6 Ways to Make Your Job More Vegan-Friendly
Asking questions and becoming part of potluck planning are just two ways to make sure your work environment matches your ethics and beliefs.
February 28, 2017
There’s nothing more frustrating than feeling like your work environment isn’t respectful of your vegan lifestyle. Unfortunately, meat-eating co-workers tend to ridicule vegans for our concerns regarding animal products being used at work, and sometimes, these co-workers dismiss our vegan diets all together. We all deserve a stress-free work environment, but fear of speaking up when something is antithetical to our beliefs can make communication with colleagues stressful—and even makes us feel like we’re putting our jobs are in jeopardy. Fortunately, there is hope for altruistic vegans craving a supportive, respectful workplace. Borrow these six tips to help you overcome on-the-job hurdles and make the hours between 9am and 5pm more vegan-friendly.
1. Ask questions
There is no better way to find out where your company stands on certain issues than to ask the people in charge, so ask questions about where the products come from and how products are being made. In one position I held, often I would do the food preparation for the salads. When I asked about the materials we were using for the process, I was happy to learn that the containers we used were compostable and made from plant-based materials. I also discovered that we used recycled paper bags instead of plastic bags, which are known to contain ingredients such as animal fat.
2. Encourage sustainable practices
In many work environments, ethical and environmental consciousness coincide … and often come into conflict. For instance, I have had jobs in which employees struggled with simple tasks such as sorting the recycling or knowing what is appropriate to put in the compost. To remedy this, I encouraged my co-workers to follow my lead. I made signs with images of what items belonged in each receptacle, moved receptacles to more appropriate locations, and volunteered to collect bottles and cans at the end of the day.

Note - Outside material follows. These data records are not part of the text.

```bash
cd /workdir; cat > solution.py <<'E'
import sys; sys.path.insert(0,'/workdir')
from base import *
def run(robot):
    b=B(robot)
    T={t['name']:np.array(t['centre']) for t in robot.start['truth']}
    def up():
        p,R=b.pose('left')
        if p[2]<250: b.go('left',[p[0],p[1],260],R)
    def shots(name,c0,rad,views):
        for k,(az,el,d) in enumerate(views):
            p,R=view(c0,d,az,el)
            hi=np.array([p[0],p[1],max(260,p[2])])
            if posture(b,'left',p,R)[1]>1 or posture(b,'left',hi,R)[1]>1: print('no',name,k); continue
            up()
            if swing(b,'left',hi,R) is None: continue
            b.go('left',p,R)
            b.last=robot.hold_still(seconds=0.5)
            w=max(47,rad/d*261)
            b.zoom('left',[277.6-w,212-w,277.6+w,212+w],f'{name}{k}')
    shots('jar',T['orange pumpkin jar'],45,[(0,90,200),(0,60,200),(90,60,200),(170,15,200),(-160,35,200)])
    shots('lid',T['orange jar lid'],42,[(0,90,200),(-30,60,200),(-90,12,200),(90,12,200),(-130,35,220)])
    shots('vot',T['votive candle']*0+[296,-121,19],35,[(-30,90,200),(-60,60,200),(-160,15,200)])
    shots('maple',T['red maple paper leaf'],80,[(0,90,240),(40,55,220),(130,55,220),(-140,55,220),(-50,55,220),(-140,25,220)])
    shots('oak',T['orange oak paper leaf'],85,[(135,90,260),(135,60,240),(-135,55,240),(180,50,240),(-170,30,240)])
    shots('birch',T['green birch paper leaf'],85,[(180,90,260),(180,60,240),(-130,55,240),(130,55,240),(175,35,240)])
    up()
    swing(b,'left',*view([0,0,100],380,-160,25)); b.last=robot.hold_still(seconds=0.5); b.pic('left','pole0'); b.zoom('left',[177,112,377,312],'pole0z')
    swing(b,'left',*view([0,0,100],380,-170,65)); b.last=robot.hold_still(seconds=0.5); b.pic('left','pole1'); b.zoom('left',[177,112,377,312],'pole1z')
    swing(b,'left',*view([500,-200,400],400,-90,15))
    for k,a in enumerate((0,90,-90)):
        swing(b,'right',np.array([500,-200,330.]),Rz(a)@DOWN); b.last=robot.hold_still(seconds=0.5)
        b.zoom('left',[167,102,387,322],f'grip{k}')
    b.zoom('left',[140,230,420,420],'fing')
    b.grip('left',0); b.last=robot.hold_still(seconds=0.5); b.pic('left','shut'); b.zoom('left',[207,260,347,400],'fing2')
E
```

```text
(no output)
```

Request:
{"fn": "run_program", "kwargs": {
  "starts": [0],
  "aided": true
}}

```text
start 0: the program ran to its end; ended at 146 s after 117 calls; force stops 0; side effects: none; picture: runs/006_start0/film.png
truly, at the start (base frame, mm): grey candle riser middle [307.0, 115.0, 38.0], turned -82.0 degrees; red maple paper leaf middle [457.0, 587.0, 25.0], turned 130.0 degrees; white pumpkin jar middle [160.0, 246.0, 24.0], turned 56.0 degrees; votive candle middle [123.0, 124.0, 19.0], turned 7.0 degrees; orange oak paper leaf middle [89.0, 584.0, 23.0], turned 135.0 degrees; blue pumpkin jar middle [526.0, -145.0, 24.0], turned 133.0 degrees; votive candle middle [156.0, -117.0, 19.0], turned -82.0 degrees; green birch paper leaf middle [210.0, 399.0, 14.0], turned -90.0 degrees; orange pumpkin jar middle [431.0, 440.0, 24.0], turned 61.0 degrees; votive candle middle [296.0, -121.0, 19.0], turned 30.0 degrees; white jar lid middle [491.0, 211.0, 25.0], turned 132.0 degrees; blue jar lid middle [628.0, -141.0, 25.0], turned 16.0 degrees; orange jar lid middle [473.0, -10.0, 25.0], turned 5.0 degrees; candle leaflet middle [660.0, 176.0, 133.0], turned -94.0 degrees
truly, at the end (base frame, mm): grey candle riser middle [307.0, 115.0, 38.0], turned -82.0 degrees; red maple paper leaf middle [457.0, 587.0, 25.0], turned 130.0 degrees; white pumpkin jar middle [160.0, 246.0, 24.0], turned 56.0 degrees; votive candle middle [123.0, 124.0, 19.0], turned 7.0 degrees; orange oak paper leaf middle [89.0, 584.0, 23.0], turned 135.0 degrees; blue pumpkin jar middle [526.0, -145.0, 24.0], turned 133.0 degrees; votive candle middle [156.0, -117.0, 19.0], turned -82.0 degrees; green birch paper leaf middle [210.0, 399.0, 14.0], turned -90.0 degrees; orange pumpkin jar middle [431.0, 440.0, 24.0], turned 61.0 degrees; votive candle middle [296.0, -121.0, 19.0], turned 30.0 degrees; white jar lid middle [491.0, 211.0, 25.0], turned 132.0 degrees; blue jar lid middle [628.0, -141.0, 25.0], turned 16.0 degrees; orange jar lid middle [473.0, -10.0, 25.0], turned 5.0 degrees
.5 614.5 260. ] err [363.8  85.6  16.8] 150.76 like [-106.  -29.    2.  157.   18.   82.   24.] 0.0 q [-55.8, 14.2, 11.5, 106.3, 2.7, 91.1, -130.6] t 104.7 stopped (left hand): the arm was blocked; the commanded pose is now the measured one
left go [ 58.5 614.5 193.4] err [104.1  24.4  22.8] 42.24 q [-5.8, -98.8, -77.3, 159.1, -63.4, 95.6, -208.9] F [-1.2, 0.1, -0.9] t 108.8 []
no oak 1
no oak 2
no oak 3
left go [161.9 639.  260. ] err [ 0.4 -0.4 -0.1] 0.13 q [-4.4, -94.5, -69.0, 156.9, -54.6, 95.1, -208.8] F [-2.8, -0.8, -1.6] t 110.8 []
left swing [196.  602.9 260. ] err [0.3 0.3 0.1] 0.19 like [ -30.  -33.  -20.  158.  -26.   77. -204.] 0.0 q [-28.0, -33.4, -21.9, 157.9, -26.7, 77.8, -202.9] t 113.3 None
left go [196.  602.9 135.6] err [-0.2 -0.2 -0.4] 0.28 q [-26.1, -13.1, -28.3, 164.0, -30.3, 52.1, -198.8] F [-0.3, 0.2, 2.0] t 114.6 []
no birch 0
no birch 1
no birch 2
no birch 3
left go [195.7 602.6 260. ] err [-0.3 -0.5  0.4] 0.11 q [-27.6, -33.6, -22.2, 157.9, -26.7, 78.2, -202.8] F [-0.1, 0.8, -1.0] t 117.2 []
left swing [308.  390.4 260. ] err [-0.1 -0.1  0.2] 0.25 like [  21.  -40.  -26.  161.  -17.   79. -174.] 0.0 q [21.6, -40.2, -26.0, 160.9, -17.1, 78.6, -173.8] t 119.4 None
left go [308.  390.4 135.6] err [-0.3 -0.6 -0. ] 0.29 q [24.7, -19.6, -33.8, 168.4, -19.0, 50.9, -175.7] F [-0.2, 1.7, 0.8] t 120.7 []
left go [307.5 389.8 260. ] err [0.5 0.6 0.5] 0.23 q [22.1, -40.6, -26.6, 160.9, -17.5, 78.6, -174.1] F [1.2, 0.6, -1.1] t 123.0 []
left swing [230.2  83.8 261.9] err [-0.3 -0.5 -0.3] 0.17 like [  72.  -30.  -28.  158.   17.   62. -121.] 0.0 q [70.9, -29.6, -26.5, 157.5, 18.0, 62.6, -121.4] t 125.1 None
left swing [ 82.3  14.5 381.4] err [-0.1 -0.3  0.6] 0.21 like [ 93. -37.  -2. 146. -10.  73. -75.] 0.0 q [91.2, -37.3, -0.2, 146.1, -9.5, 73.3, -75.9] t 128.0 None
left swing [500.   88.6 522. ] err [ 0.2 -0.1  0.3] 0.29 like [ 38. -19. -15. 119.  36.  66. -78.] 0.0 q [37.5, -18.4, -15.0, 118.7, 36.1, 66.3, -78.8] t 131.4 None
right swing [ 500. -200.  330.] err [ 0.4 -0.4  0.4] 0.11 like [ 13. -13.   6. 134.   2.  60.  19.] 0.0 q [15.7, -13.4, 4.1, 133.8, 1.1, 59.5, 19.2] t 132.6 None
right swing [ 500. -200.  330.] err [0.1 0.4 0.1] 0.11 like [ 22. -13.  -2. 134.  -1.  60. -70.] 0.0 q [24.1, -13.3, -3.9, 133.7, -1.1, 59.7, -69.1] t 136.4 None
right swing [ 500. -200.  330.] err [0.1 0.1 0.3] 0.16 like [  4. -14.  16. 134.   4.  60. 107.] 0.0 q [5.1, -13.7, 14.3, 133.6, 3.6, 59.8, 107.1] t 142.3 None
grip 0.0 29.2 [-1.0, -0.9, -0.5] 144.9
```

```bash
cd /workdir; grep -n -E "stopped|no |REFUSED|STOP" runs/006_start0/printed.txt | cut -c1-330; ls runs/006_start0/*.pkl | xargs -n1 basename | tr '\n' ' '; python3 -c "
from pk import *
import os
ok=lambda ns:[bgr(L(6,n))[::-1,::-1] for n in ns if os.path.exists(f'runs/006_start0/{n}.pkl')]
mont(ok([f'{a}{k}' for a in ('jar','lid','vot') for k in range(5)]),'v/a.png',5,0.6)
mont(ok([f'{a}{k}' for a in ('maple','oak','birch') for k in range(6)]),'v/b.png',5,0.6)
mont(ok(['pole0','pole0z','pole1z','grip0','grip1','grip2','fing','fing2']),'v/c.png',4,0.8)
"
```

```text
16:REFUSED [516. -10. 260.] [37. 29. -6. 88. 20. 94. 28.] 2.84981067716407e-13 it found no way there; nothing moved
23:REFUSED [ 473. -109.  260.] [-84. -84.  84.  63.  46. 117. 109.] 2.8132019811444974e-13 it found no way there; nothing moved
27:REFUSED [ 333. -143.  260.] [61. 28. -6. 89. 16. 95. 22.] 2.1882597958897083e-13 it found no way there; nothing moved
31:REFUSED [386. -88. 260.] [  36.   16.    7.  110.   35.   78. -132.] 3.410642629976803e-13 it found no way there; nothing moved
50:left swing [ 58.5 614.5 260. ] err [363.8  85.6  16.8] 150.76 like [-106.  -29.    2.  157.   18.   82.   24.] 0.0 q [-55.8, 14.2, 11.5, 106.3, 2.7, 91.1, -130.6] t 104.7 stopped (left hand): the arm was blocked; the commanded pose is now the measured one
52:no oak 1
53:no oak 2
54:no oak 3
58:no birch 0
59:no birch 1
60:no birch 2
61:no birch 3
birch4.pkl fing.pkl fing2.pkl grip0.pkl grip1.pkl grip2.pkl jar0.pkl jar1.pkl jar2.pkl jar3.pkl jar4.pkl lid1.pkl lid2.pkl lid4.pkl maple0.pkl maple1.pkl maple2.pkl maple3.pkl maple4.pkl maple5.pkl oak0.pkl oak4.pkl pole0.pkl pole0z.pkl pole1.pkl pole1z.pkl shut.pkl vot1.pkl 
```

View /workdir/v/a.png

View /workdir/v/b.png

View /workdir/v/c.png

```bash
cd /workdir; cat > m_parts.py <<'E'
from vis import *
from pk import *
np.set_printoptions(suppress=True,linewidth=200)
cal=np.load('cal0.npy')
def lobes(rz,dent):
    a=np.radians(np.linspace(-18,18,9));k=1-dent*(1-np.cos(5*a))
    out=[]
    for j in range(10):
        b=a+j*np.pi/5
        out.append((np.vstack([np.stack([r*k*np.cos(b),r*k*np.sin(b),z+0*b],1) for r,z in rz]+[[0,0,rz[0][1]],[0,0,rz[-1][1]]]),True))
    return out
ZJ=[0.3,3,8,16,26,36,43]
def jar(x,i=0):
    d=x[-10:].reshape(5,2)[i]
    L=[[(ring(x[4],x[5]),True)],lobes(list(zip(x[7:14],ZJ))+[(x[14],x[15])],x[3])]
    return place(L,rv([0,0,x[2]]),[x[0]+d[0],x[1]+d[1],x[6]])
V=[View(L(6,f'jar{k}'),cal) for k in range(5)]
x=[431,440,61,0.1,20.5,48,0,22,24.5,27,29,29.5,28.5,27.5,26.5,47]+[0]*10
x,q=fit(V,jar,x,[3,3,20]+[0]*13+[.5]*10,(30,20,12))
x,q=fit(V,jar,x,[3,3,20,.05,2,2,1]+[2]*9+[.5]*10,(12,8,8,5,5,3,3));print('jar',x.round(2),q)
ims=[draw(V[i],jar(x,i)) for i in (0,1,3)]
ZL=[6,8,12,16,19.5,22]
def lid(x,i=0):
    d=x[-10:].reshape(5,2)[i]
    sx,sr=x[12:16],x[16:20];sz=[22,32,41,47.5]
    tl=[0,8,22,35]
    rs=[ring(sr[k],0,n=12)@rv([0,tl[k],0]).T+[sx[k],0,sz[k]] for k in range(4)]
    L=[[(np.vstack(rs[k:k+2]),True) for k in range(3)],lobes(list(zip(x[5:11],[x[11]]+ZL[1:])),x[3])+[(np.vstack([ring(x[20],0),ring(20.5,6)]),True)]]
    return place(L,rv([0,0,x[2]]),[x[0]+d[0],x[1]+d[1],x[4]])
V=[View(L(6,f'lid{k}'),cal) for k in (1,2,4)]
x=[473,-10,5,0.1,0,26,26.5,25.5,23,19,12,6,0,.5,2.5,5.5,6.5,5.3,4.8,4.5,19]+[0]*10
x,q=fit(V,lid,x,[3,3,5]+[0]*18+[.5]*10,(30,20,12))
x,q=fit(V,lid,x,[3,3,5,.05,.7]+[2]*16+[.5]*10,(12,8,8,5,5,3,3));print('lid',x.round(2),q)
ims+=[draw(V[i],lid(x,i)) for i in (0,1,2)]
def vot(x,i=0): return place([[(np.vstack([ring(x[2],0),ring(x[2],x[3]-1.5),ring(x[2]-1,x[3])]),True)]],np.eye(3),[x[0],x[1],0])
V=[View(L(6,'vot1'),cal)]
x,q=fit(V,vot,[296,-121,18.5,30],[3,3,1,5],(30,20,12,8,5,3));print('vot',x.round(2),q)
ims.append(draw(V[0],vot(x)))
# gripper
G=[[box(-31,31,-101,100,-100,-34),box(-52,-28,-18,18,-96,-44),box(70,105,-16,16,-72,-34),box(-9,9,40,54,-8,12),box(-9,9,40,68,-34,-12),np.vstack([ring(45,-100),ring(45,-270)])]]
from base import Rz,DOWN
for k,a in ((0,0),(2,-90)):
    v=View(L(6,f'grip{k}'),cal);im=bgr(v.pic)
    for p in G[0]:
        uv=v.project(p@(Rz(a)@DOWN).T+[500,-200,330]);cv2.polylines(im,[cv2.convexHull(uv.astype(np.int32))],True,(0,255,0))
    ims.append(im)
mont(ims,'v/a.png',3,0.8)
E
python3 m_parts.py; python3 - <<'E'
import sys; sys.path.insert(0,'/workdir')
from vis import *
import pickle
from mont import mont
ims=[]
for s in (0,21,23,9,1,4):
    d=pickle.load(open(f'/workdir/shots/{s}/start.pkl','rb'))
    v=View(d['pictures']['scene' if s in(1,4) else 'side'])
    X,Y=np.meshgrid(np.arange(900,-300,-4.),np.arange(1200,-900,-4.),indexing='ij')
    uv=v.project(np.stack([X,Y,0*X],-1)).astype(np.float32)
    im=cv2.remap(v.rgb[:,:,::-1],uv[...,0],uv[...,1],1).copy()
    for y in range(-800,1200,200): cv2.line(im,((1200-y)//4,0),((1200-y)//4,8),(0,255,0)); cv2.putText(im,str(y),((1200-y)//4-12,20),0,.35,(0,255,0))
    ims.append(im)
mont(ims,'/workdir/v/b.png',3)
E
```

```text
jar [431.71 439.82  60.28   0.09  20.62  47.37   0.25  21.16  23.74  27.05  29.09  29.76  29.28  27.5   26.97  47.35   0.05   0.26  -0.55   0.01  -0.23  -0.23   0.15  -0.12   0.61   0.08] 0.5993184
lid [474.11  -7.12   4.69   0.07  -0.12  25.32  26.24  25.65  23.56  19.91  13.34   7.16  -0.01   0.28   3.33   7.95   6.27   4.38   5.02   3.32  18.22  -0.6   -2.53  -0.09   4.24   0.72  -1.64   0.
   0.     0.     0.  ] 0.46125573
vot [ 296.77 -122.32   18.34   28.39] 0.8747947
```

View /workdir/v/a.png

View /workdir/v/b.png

3. Switch to using vegan friendly cleaners and vegan soaps
Whether you are sharing a breakroom or a restroom, try to make these common areas friendlier for everyone. I remember working in a shop that used a vegan lavender-scented hand soap at the kitchen sink, while the restroom everyone in the building shared offered a questionable pink sludge. Let your employers know that switching items such as hand soap, dish soap, and lotion to a cruelty-free brand can have a positive impact in the workplace, and suggest that your company uses certain vegan vendors such as Amway and EO Products (each carries effective vegan products that aren’t tested on animals). By mentioning this issue to your higher-ups, you’re allowing employers to find everything they’re looking for (in terms of sanitation products) while having to place only one order.
4. Talk about uniforms and dress code
From aprons and gloves to shirts and shoes, employers don’t always consider cruelty-free alternatives when dealing with work attire. I’ve had employers who have mandated that employees purchase leather work shoes. To solve this issue, become part of the conversation when you hear that uniform and dress code policies are being updated. Ask your employers what they are looking for in their dress codes, and inform them of different companies and products you support. Share information about quality items that safe for a work environment while also being cruelty-free. For example, both Ethical Wares and Vegetarian Shoes carry sturdy work boots with steel toes and non-slip grip.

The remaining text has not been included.